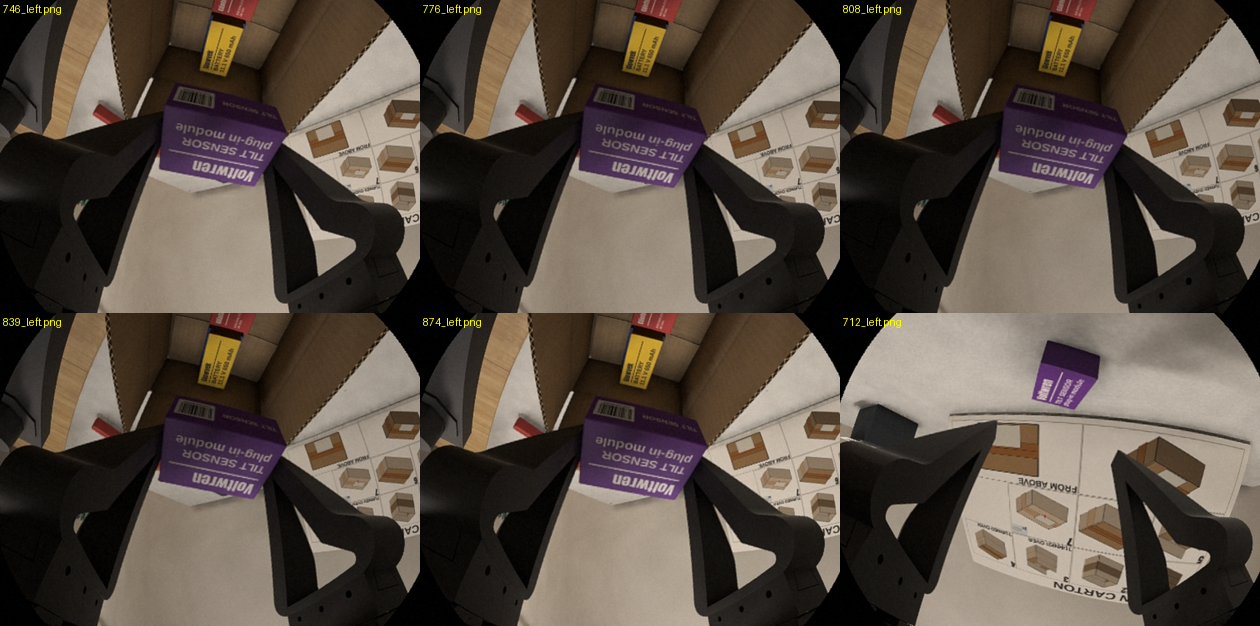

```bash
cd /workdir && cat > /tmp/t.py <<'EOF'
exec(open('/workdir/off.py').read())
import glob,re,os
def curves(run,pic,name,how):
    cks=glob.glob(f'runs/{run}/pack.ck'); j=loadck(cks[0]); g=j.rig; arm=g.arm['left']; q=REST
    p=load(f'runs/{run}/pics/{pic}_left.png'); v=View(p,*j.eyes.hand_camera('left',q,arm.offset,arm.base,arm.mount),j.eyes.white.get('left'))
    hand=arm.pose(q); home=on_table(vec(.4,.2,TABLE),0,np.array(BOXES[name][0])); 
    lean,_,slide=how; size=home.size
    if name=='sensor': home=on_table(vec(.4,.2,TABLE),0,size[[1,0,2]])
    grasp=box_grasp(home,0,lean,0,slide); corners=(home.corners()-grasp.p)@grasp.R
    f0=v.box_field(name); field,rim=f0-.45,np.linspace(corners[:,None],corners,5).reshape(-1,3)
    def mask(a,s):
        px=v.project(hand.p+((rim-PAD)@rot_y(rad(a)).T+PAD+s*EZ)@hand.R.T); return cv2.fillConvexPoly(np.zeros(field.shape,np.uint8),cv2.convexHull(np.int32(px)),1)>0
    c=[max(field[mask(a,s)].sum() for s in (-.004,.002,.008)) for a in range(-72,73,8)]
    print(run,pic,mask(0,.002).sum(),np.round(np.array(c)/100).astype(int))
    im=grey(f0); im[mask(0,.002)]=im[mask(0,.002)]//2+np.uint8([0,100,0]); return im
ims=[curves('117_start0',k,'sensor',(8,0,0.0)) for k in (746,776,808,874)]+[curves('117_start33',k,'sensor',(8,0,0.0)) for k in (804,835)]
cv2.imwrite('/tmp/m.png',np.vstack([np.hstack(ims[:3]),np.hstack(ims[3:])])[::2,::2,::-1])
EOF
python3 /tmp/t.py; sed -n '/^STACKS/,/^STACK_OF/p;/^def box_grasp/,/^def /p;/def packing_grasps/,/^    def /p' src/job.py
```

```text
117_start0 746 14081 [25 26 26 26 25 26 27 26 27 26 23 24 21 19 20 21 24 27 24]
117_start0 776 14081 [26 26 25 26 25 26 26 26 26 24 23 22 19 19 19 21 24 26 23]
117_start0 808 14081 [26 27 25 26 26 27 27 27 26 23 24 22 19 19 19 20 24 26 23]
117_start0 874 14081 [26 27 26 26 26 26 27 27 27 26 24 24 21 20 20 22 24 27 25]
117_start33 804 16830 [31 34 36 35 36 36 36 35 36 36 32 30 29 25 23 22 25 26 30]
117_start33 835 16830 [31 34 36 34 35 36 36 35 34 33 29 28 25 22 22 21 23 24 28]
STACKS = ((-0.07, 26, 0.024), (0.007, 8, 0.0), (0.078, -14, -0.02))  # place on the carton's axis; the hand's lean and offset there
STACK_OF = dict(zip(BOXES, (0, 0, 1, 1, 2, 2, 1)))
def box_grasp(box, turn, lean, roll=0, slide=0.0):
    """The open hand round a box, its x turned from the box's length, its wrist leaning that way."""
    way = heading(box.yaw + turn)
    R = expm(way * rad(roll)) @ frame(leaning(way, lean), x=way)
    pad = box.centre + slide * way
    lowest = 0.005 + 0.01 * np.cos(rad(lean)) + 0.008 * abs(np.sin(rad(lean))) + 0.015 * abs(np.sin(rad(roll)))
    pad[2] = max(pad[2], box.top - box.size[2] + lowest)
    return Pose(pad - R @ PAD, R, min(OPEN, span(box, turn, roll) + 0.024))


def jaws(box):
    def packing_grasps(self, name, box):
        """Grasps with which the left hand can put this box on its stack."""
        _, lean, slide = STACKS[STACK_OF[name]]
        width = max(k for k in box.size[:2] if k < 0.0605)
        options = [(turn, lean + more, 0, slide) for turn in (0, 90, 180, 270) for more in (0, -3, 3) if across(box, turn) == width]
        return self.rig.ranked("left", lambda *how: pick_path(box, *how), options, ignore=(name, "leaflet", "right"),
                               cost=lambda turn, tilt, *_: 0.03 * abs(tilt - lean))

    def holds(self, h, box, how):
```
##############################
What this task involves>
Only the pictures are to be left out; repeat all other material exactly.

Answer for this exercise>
```bash
cd /workdir && cat > /tmp/t.py <<'EOF'
exec(open('/workdir/off.py').read())
import glob,re,os
def curves(run,pic,name,how):
    cks=glob.glob(f'runs/{run}/pack.ck'); j=loadck(cks[0]); g=j.rig; arm=g.arm['left']; q=REST
    p=load(f'runs/{run}/pics/{pic}_left.png'); v=View(p,*j.eyes.hand_camera('left',q,arm.offset,arm.base,arm.mount),j.eyes.white.get('left'))
    hand=arm.pose(q); home=on_table(vec(.4,.2,TABLE),0,np.array(BOXES[name][0])); 
    lean,_,slide=how; size=home.size
    if name=='sensor': home=on_table(vec(.4,.2,TABLE),0,size[[1,0,2]])
    grasp=box_grasp(home,0,lean,0,slide); corners=(home.corners()-grasp.p)@grasp.R
    f0=v.box_field(name); field,rim=f0-.45,np.linspace(corners[:,None],corners,5).reshape(-1,3)
    def mask(a,s):
        px=v.project(hand.p+((rim-PAD)@rot_y(rad(a)).T+PAD+s*EZ)@hand.R.T); return cv2.fillConvexPoly(np.zeros(field.shape,np.uint8),cv2.convexHull(np.int32(px)),1)>0
    c=[max(field[mask(a,s)].sum() for s in (-.004,.002,.008)) for a in range(-72,73,8)]
    print(run,pic,mask(0,.002).sum(),np.round(np.array(c)/100).astype(int))
    im=grey(f0); im[mask(0,.002)]=im[mask(0,.002)]//2+np.uint8([0,100,0]); return im
ims=[curves('117_start0',k,'sensor',(8,0,0.0)) for k in (746,776,808,874)]+[curves('117_start33',k,'sensor',(8,0,0.0)) for k in (804,835)]
cv2.imwrite('/tmp/m.png',np.vstack([np.hstack(ims[:3]),np.hstack(ims[3:])])[::2,::2,::-1])
EOF
python3 /tmp/t.py; sed -n '/^STACKS/,/^STACK_OF/p;/^def box_grasp/,/^def /p;/def packing_grasps/,/^    def /p' src/job.py
```

```text
117_start0 746 14081 [25 26 26 26 25 26 27 26 27 26 23 24 21 19 20 21 24 27 24]
117_start0 776 14081 [26 26 25 26 25 26 26 26 26 24 23 22 19 19 19 21 24 26 23]
117_start0 808 14081 [26 27 25 26 26 27 27 27 26 23 24 22 19 19 19 20 24 26 23]
117_start0 874 14081 [26 27 26 26 26 26 27 27 27 26 24 24 21 20 20 22 24 27 25]
117_start33 804 16830 [31 34 36 35 36 36 36 35 36 36 32 30 29 25 23 22 25 26 30]
117_start33 835 16830 [31 34 36 34 35 36 36 35 34 33 29 28 25 22 22 21 23 24 28]
STACKS = ((-0.07, 26, 0.024), (0.007, 8, 0.0), (0.078, -14, -0.02))  # place on the carton's axis; the hand's lean and offset there
STACK_OF = dict(zip(BOXES, (0, 0, 1, 1, 2, 2, 1)))
def box_grasp(box, turn, lean, roll=0, slide=0.0):
    """The open hand round a box, its x turned from the box's length, its wrist leaning that way."""
    way = heading(box.yaw + turn)
    R = expm(way * rad(roll)) @ frame(leaning(way, lean), x=way)
    pad = box.centre + slide * way
    lowest = 0.005 + 0.01 * np.cos(rad(lean)) + 0.008 * abs(np.sin(rad(lean))) + 0.015 * abs(np.sin(rad(roll)))
    pad[2] = max(pad[2], box.top - box.size[2] + lowest)
    return Pose(pad - R @ PAD, R, min(OPEN, span(box, turn, roll) + 0.024))


def jaws(box):
    def packing_grasps(self, name, box):
        """Grasps with which the left hand can put this box on its stack."""
        _, lean, slide = STACKS[STACK_OF[name]]
        width = max(k for k in box.size[:2] if k < 0.0605)
        options = [(turn, lean + more, 0, slide) for turn in (0, 90, 180, 270) for more in (0, -3, 3) if across(box, turn) == width]
        return self.rig.ranked("left", lambda *how: pick_path(box, *how), options, ignore=(name, "leaflet", "right"),
                               cost=lambda turn, tilt, *_: 0.03 * abs(tilt - lean))

    def holds(self, h, box, how):
```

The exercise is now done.